In 1965 the oil company Occidental won concessions to prospect for oil across 5000 km² of desert in Libya (blocks 102 and 103). The company discovered approximately 3bn barrels of oil and, at one point, was extracting 800,000 barrels of oil per day (bpd). At this rate of extraction the Occidental field would last for just ten years. During those ten years the sun would radiate 2300 kilowatt hours (kWh) of energy per year onto each square metre of the Libyan desert. The amount of solar energy that fell on blocks 102 and 103 was 31.5bn kWh per day – the equivalent energy provided by 16.5 million bpd or, during the lifetime of the oilfield, the total equivalent energy of 60bn barrels of oil.

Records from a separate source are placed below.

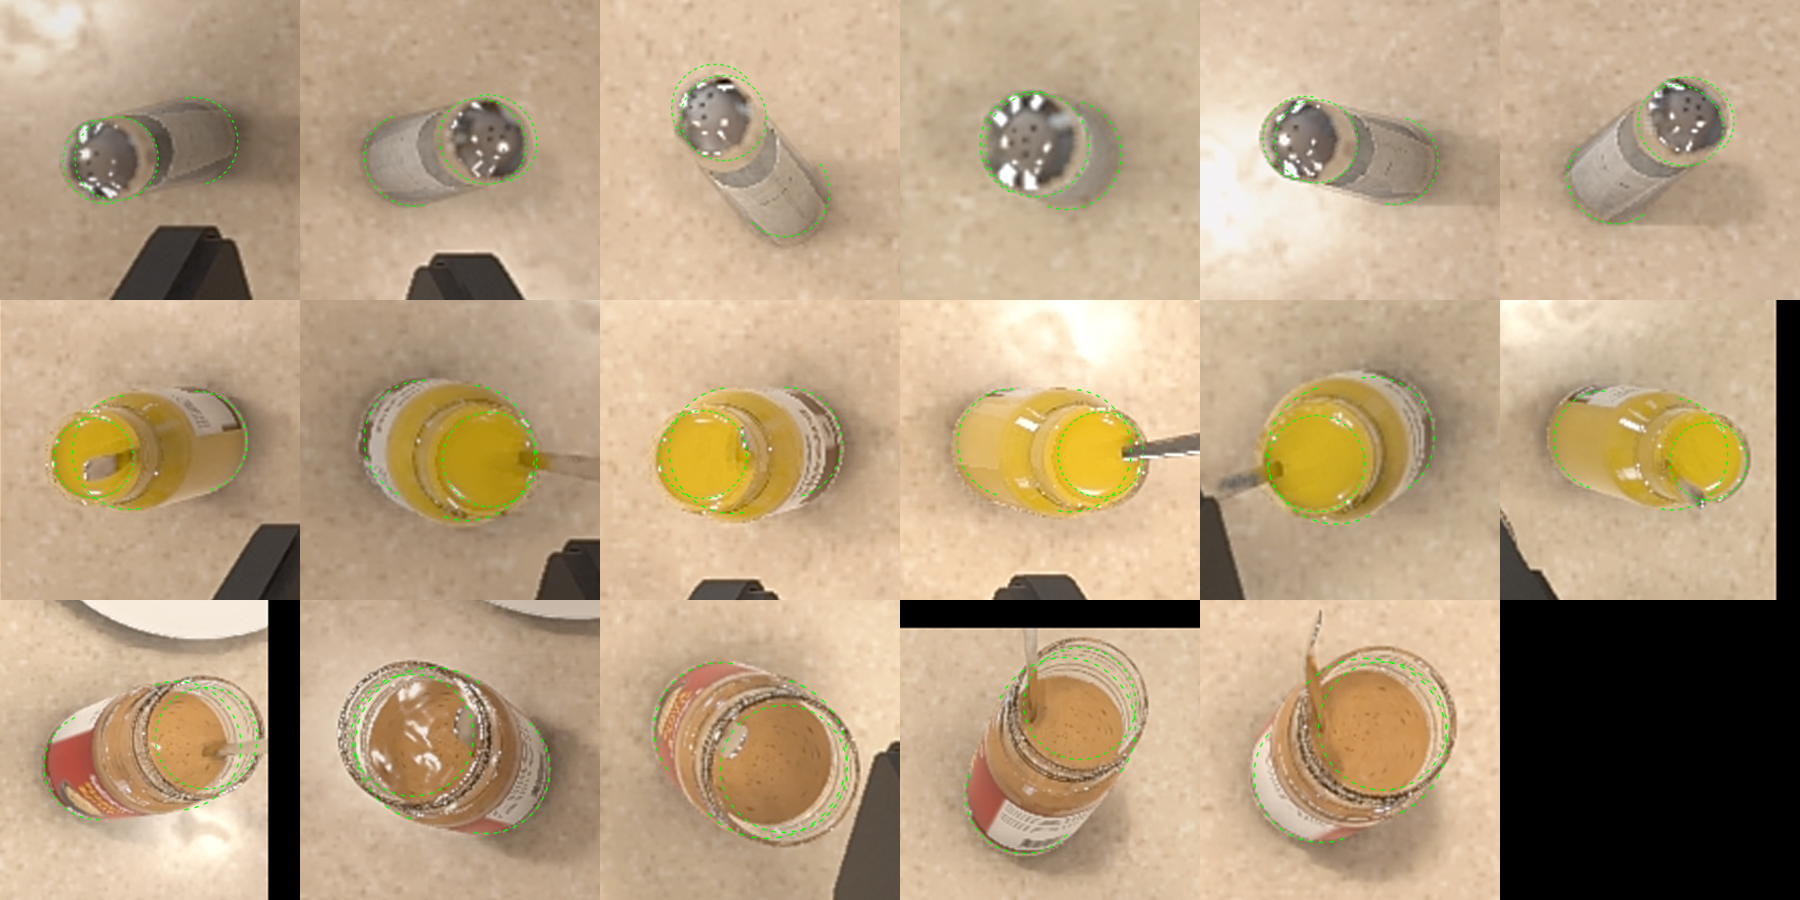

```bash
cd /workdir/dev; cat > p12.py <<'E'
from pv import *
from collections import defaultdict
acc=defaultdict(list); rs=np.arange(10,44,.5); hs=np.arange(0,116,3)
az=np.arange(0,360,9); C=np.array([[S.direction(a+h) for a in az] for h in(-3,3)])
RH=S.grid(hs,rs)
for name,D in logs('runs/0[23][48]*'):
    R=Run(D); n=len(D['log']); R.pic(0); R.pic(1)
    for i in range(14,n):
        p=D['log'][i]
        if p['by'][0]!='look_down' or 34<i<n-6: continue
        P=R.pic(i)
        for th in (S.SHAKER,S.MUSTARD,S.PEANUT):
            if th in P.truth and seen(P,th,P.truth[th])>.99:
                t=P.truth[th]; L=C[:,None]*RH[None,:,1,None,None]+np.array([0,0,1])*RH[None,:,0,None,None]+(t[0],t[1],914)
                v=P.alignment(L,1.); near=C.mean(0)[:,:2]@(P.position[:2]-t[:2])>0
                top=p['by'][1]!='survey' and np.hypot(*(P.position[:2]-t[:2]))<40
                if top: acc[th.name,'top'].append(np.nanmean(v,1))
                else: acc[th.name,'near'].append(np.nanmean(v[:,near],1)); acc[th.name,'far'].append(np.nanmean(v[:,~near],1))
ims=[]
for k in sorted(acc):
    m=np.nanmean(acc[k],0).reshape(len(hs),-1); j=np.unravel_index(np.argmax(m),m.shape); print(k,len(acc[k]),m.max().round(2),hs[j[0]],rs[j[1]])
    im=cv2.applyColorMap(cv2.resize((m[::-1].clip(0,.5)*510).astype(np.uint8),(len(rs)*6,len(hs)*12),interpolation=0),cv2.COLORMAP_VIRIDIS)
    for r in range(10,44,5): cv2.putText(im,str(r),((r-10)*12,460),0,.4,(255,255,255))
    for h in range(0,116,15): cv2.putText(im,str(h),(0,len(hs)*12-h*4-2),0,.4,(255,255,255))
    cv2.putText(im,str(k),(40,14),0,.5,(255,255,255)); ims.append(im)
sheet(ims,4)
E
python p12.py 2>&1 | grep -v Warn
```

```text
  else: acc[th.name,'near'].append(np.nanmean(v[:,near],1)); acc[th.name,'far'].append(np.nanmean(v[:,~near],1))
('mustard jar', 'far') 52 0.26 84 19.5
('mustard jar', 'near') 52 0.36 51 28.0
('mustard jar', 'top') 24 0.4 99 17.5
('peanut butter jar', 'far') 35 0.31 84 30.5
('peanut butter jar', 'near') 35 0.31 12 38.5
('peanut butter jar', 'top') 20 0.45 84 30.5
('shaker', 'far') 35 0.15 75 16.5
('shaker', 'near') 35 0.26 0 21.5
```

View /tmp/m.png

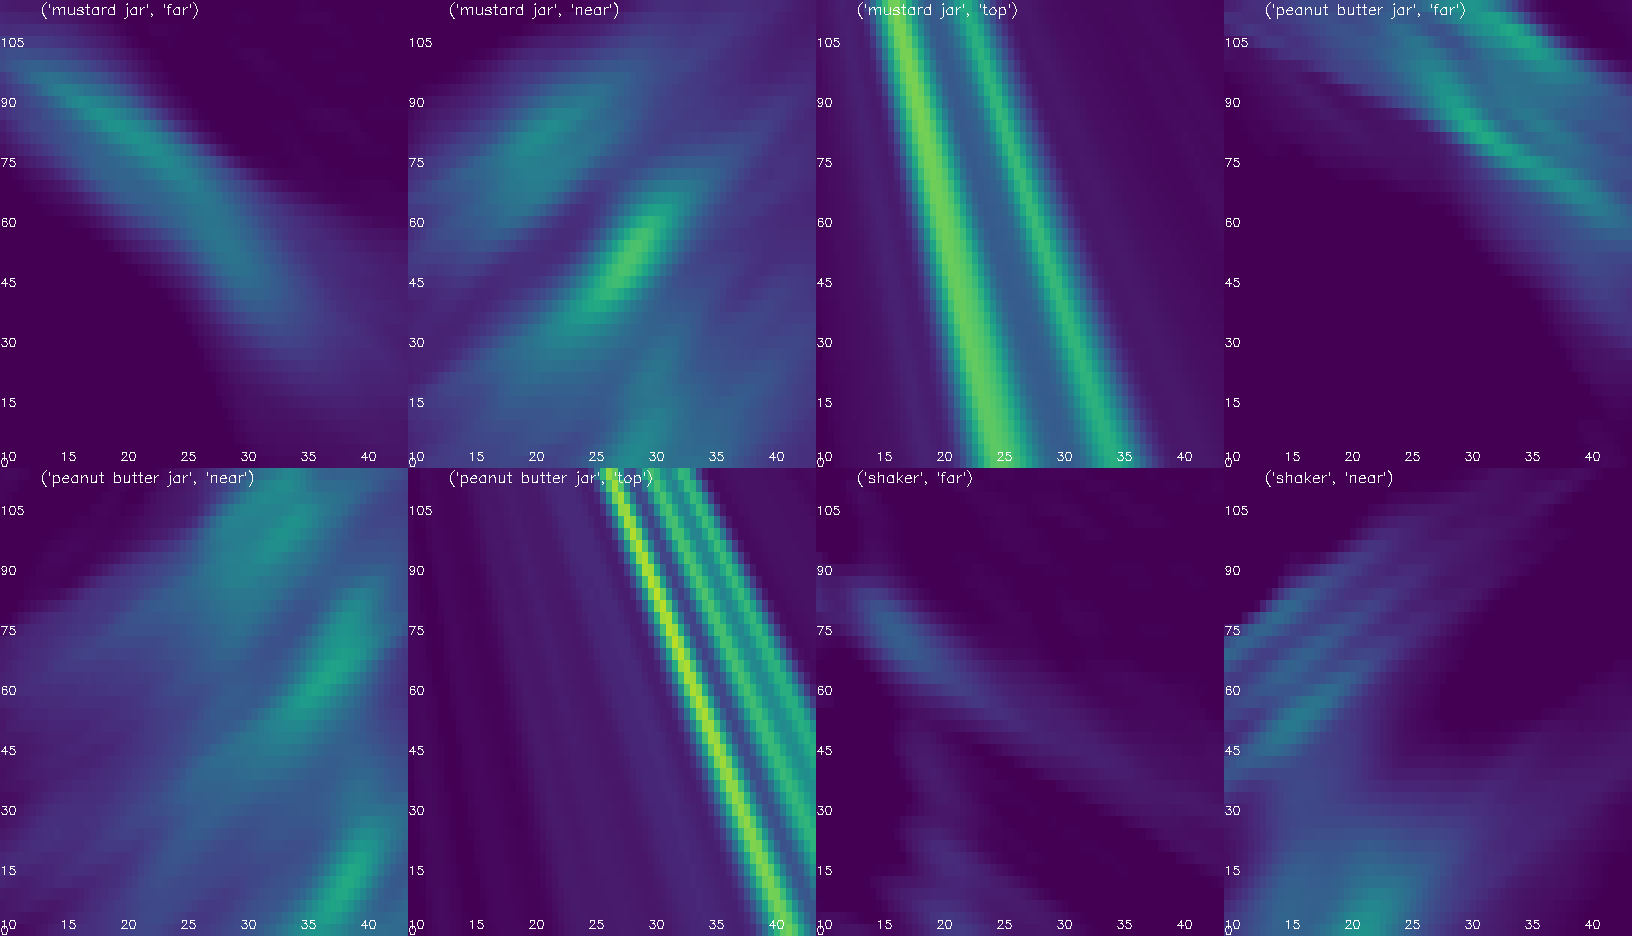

This goes some way to show just what an inefficient oil producer nature is. It took hundreds of thousands of years for the many billions of kilowatt hours of the sun’s energy to be transformed into a few million barrels of oil. Unfortunately we are consuming that oil in the space of a few decades. At some point in this century the mismatch between production and consumption will become apparent to both the oil producers and energy consumers.
However, while nature struggled to turn solar energy into fuel in an efficient and timely manner, at present, man can do little better. Compared with extracting oil from a well, the cost of collecting solar energy over a wide area is prohibitively high. It costs as little as $3000 to activate (bring into production) a barrel of oil per day, while activating the solar energy equivalent of that barrel of oil can cost as much as $1m. Wind energy fares a little better, but it still can cost over $50,000 to activate the equivalent of a barrel per day of oil in wind energy. On this basis, oil reserves would have to shrink radically before we turned to the large-scale production of energy from renewable sources, and the cost of activating renewable energy would, at first sight, bankrupt the economies of most industrial countries.
Even so, wind energy is proving profitable – in some cases, producing electricity using a wind turbine can cost less than using coal or oil. As well, within a decade, alternatives to silicon crystal based photovoltaic solar collectors will bring down the cost of converting the sun’s energy into fuel. Energy farming using second generation solar cells could earn technology vendors over $60m for each pilot sized 1 km² energy farm. It is envisaged that there may be as many as ten such, subsidised, farms built around the world that exploit second generation, polymer based, photovoltaic technology. A third generation, nanostructured, photovoltaic technology that uses the sun’s energy to split water into oxygen and hydrogen, while currently in an early stage of development, could see commercially viable energy farms coming on stream within two decades.
As power generation using renewable resources involves the gathering of energy over a wide geographic area, rather than a concentrated point such as a wellhead, an agricultural rather than an industrial model should be employed. In this report we examine a new model for the generation of energy – one based on farming rather than extraction.